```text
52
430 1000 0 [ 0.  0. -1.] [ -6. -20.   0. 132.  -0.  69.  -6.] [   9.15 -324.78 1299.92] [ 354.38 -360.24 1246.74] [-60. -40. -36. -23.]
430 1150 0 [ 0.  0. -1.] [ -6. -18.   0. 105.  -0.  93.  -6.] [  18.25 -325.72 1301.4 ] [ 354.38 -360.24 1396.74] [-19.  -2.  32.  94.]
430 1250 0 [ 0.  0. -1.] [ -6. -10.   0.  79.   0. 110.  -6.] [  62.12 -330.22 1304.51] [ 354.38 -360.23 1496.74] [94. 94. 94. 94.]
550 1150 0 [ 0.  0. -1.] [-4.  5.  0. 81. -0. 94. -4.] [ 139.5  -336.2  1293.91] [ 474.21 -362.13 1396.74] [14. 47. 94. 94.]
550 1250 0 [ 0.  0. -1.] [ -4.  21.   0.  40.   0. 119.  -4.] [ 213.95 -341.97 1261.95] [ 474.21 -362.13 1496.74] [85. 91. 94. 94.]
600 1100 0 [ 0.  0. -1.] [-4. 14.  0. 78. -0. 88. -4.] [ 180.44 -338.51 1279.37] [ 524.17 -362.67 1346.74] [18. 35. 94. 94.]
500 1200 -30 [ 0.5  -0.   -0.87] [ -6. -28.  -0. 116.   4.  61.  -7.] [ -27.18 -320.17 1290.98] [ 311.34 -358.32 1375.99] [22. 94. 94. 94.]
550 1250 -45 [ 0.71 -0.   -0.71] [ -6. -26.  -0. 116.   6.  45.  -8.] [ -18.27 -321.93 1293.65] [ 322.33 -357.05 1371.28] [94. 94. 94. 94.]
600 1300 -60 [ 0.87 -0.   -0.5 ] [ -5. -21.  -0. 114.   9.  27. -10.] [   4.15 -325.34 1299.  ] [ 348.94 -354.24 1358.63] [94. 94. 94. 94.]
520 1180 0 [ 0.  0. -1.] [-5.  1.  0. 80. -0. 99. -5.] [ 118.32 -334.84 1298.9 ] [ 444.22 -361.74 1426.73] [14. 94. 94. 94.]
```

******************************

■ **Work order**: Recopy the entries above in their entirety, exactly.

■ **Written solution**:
```text
52
430 1000 0 [ 0.  0. -1.] [ -6. -20.   0. 132.  -0.  69.  -6.] [   9.15 -324.78 1299.92] [ 354.38 -360.24 1246.74] [-60. -40. -36. -23.]
430 1150 0 [ 0.  0. -1.] [ -6. -18.   0. 105.  -0.  93.  -6.] [  18.25 -325.72 1301.4 ] [ 354.38 -360.24 1396.74] [-19.  -2.  32.  94.]
430 1250 0 [ 0.  0. -1.] [ -6. -10.   0.  79.   0. 110.  -6.] [  62.12 -330.22 1304.51] [ 354.38 -360.23 1496.74] [94. 94. 94. 94.]
550 1150 0 [ 0.  0. -1.] [-4.  5.  0. 81. -0. 94. -4.] [ 139.5  -336.2  1293.91] [ 474.21 -362.13 1396.74] [14. 47. 94. 94.]
550 1250 0 [ 0.  0. -1.] [ -4.  21.   0.  40.   0. 119.  -4.] [ 213.95 -341.97 1261.95] [ 474.21 -362.13 1496.74] [85. 91. 94. 94.]
600 1100 0 [ 0.  0. -1.] [-4. 14.  0. 78. -0. 88. -4.] [ 180.44 -338.51 1279.37] [ 524.17 -362.67 1346.74] [18. 35. 94. 94.]
500 1200 -30 [ 0.5  -0.   -0.87] [ -6. -28.  -0. 116.   4.  61.  -7.] [ -27.18 -320.17 1290.98] [ 311.34 -358.32 1375.99] [22. 94. 94. 94.]
550 1250 -45 [ 0.71 -0.   -0.71] [ -6. -26.  -0. 116.   6.  45.  -8.] [ -18.27 -321.93 1293.65] [ 322.33 -357.05 1371.28] [94. 94. 94. 94.]
600 1300 -60 [ 0.87 -0.   -0.5 ] [ -5. -21.  -0. 114.   9.  27. -10.] [   4.15 -325.34 1299.  ] [ 348.94 -354.24 1358.63] [94. 94. 94. 94.]
520 1180 0 [ 0.  0. -1.] [-5.  1.  0. 80. -0. 99. -5.] [ 118.32 -334.84 1298.9 ] [ 444.22 -361.74 1426.73] [14. 94. 94. 94.]
```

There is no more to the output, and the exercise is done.